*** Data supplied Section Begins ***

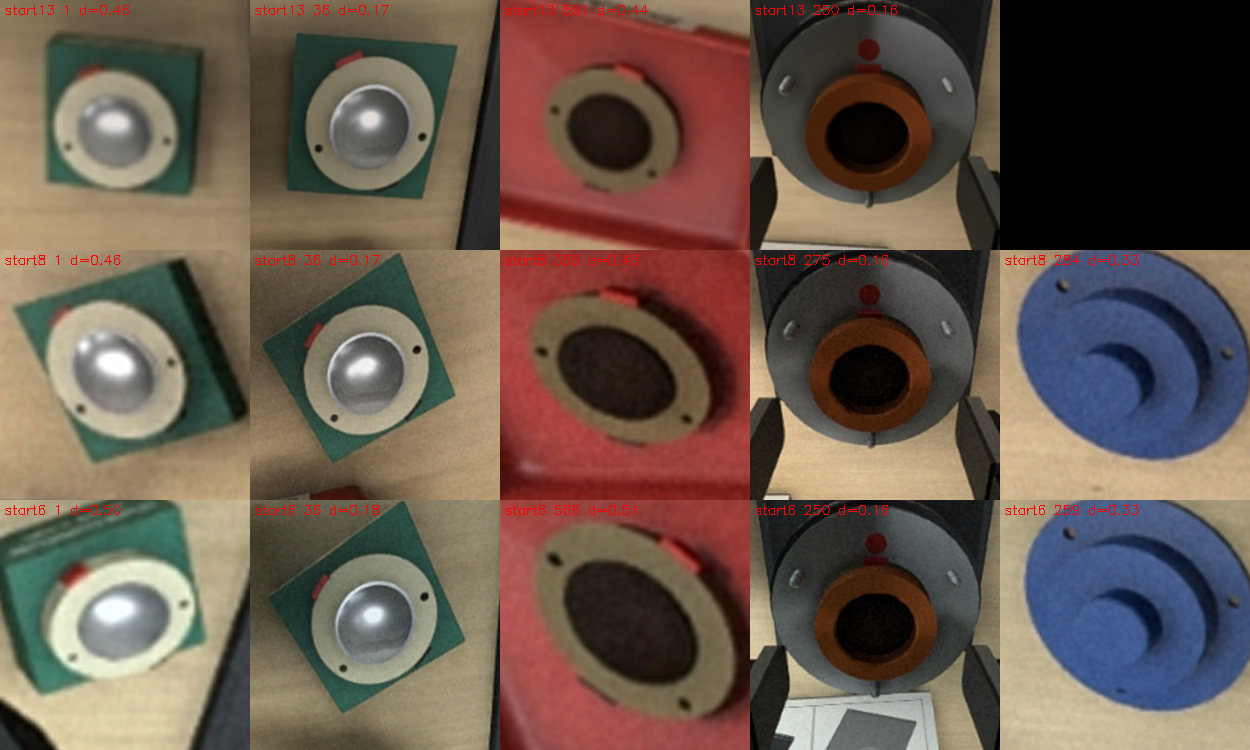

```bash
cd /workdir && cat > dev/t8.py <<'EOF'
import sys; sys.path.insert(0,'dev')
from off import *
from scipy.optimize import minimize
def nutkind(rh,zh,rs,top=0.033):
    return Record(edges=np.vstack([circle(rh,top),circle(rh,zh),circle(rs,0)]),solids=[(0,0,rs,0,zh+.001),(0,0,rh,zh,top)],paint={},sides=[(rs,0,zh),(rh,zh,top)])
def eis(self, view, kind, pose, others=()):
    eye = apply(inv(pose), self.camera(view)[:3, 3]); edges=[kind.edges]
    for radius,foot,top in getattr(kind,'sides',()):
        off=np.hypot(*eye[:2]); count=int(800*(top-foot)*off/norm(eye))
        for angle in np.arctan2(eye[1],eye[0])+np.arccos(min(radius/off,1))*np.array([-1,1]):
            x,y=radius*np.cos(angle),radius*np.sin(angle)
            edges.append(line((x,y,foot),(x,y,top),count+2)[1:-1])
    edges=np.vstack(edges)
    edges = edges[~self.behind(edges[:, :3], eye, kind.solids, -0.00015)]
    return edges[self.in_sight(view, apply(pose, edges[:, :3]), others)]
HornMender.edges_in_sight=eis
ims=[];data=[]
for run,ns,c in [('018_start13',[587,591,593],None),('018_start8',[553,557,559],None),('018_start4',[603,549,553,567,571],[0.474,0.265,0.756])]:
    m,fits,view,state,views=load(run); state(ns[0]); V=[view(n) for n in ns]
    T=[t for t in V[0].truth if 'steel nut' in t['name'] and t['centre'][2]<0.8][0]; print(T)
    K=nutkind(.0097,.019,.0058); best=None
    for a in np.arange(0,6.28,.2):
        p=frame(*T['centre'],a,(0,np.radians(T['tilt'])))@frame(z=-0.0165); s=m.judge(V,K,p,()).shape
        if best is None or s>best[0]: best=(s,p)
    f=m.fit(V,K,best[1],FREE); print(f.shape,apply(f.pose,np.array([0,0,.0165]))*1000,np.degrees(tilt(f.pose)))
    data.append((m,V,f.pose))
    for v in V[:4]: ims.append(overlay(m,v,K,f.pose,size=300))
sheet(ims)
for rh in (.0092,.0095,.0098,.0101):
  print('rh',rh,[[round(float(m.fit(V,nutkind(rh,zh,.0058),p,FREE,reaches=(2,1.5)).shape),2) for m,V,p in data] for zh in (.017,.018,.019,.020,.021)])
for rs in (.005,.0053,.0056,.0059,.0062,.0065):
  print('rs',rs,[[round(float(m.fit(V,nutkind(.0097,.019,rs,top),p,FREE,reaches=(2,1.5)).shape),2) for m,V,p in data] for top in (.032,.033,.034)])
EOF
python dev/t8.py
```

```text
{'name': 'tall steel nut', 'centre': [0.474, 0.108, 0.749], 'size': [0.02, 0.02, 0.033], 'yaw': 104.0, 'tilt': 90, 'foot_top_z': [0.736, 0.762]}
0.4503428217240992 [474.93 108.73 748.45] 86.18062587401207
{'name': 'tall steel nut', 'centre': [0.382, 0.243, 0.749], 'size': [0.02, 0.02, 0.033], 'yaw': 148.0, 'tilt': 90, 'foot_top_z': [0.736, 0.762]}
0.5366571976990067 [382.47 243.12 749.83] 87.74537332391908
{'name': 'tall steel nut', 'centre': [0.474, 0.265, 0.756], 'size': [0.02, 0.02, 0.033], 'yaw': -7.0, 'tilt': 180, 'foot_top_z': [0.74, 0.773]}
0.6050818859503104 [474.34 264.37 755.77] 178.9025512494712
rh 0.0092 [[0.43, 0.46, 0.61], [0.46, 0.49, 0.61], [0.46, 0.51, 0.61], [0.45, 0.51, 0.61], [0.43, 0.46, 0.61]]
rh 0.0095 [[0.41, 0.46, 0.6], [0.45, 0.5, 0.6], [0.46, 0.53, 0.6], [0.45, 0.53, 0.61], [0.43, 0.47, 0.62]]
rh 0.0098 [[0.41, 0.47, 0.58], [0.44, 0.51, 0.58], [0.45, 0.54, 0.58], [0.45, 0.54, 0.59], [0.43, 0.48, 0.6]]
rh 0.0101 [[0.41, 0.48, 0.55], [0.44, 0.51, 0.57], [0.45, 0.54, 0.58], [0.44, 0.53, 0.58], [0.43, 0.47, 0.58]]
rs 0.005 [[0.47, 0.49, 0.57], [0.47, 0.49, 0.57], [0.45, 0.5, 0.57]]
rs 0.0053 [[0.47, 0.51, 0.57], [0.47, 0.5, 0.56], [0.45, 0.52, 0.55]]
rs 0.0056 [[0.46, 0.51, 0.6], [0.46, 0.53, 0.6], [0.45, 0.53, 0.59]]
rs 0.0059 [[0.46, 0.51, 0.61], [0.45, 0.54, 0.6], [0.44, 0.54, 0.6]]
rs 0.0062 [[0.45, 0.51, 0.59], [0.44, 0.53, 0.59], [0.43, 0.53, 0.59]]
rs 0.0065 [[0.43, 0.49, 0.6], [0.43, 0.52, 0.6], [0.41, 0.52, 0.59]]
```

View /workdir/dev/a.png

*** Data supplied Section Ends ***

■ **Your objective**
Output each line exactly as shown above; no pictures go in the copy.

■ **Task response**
```bash
cd /workdir && cat > dev/t8.py <<'EOF'
import sys; sys.path.insert(0,'dev')
from off import *
from scipy.optimize import minimize
def nutkind(rh,zh,rs,top=0.033):
    return Record(edges=np.vstack([circle(rh,top),circle(rh,zh),circle(rs,0)]),solids=[(0,0,rs,0,zh+.001),(0,0,rh,zh,top)],paint={},sides=[(rs,0,zh),(rh,zh,top)])
def eis(self, view, kind, pose, others=()):
    eye = apply(inv(pose), self.camera(view)[:3, 3]); edges=[kind.edges]
    for radius,foot,top in getattr(kind,'sides',()):
        off=np.hypot(*eye[:2]); count=int(800*(top-foot)*off/norm(eye))
        for angle in np.arctan2(eye[1],eye[0])+np.arccos(min(radius/off,1))*np.array([-1,1]):
            x,y=radius*np.cos(angle),radius*np.sin(angle)
            edges.append(line((x,y,foot),(x,y,top),count+2)[1:-1])
    edges=np.vstack(edges)
    edges = edges[~self.behind(edges[:, :3], eye, kind.solids, -0.00015)]
    return edges[self.in_sight(view, apply(pose, edges[:, :3]), others)]
HornMender.edges_in_sight=eis
ims=[];data=[]
for run,ns,c in [('018_start13',[587,591,593],None),('018_start8',[553,557,559],None),('018_start4',[603,549,553,567,571],[0.474,0.265,0.756])]:
    m,fits,view,state,views=load(run); state(ns[0]); V=[view(n) for n in ns]
    T=[t for t in V[0].truth if 'steel nut' in t['name'] and t['centre'][2]<0.8][0]; print(T)
    K=nutkind(.0097,.019,.0058); best=None
    for a in np.arange(0,6.28,.2):
        p=frame(*T['centre'],a,(0,np.radians(T['tilt'])))@frame(z=-0.0165); s=m.judge(V,K,p,()).shape
        if best is None or s>best[0]: best=(s,p)
    f=m.fit(V,K,best[1],FREE); print(f.shape,apply(f.pose,np.array([0,0,.0165]))*1000,np.degrees(tilt(f.pose)))
    data.append((m,V,f.pose))
    for v in V[:4]: ims.append(overlay(m,v,K,f.pose,size=300))
sheet(ims)
for rh in (.0092,.0095,.0098,.0101):
  print('rh',rh,[[round(float(m.fit(V,nutkind(rh,zh,.0058),p,FREE,reaches=(2,1.5)).shape),2) for m,V,p in data] for zh in (.017,.018,.019,.020,.021)])
for rs in (.005,.0053,.0056,.0059,.0062,.0065):
  print('rs',rs,[[round(float(m.fit(V,nutkind(.0097,.019,rs,top),p,FREE,reaches=(2,1.5)).shape),2) for m,V,p in data] for top in (.032,.033,.034)])
EOF
python dev/t8.py
```

```text
{'name': 'tall steel nut', 'centre': [0.474, 0.108, 0.749], 'size': [0.02, 0.02, 0.033], 'yaw': 104.0, 'tilt': 90, 'foot_top_z': [0.736, 0.762]}
0.4503428217240992 [474.93 108.73 748.45] 86.18062587401207
{'name': 'tall steel nut', 'centre': [0.382, 0.243, 0.749], 'size': [0.02, 0.02, 0.033], 'yaw': 148.0, 'tilt': 90, 'foot_top_z': [0.736, 0.762]}
0.5366571976990067 [382.47 243.12 749.83] 87.74537332391908
{'name': 'tall steel nut', 'centre': [0.474, 0.265, 0.756], 'size': [0.02, 0.02, 0.033], 'yaw': -7.0, 'tilt': 180, 'foot_top_z': [0.74, 0.773]}
0.6050818859503104 [474.34 264.37 755.77] 178.9025512494712
rh 0.0092 [[0.43, 0.46, 0.61], [0.46, 0.49, 0.61], [0.46, 0.51, 0.61], [0.45, 0.51, 0.61], [0.43, 0.46, 0.61]]
rh 0.0095 [[0.41, 0.46, 0.6], [0.45, 0.5, 0.6], [0.46, 0.53, 0.6], [0.45, 0.53, 0.61], [0.43, 0.47, 0.62]]
rh 0.0098 [[0.41, 0.47, 0.58], [0.44, 0.51, 0.58], [0.45, 0.54, 0.58], [0.45, 0.54, 0.59], [0.43, 0.48, 0.6]]
rh 0.0101 [[0.41, 0.48, 0.55], [0.44, 0.51, 0.57], [0.45, 0.54, 0.58], [0.44, 0.53, 0.58], [0.43, 0.47, 0.58]]
rs 0.005 [[0.47, 0.49, 0.57], [0.47, 0.49, 0.57], [0.45, 0.5, 0.57]]
rs 0.0053 [[0.47, 0.51, 0.57], [0.47, 0.5, 0.56], [0.45, 0.52, 0.55]]
rs 0.0056 [[0.46, 0.51, 0.6], [0.46, 0.53, 0.6], [0.45, 0.53, 0.59]]
rs 0.0059 [[0.46, 0.51, 0.61], [0.45, 0.54, 0.6], [0.44, 0.54, 0.6]]
rs 0.0062 [[0.45, 0.51, 0.59], [0.44, 0.53, 0.59], [0.43, 0.53, 0.59]]
rs 0.0065 [[0.43, 0.49, 0.6], [0.43, 0.52, 0.6], [0.41, 0.52, 0.59]]
```

View /workdir/dev/a.png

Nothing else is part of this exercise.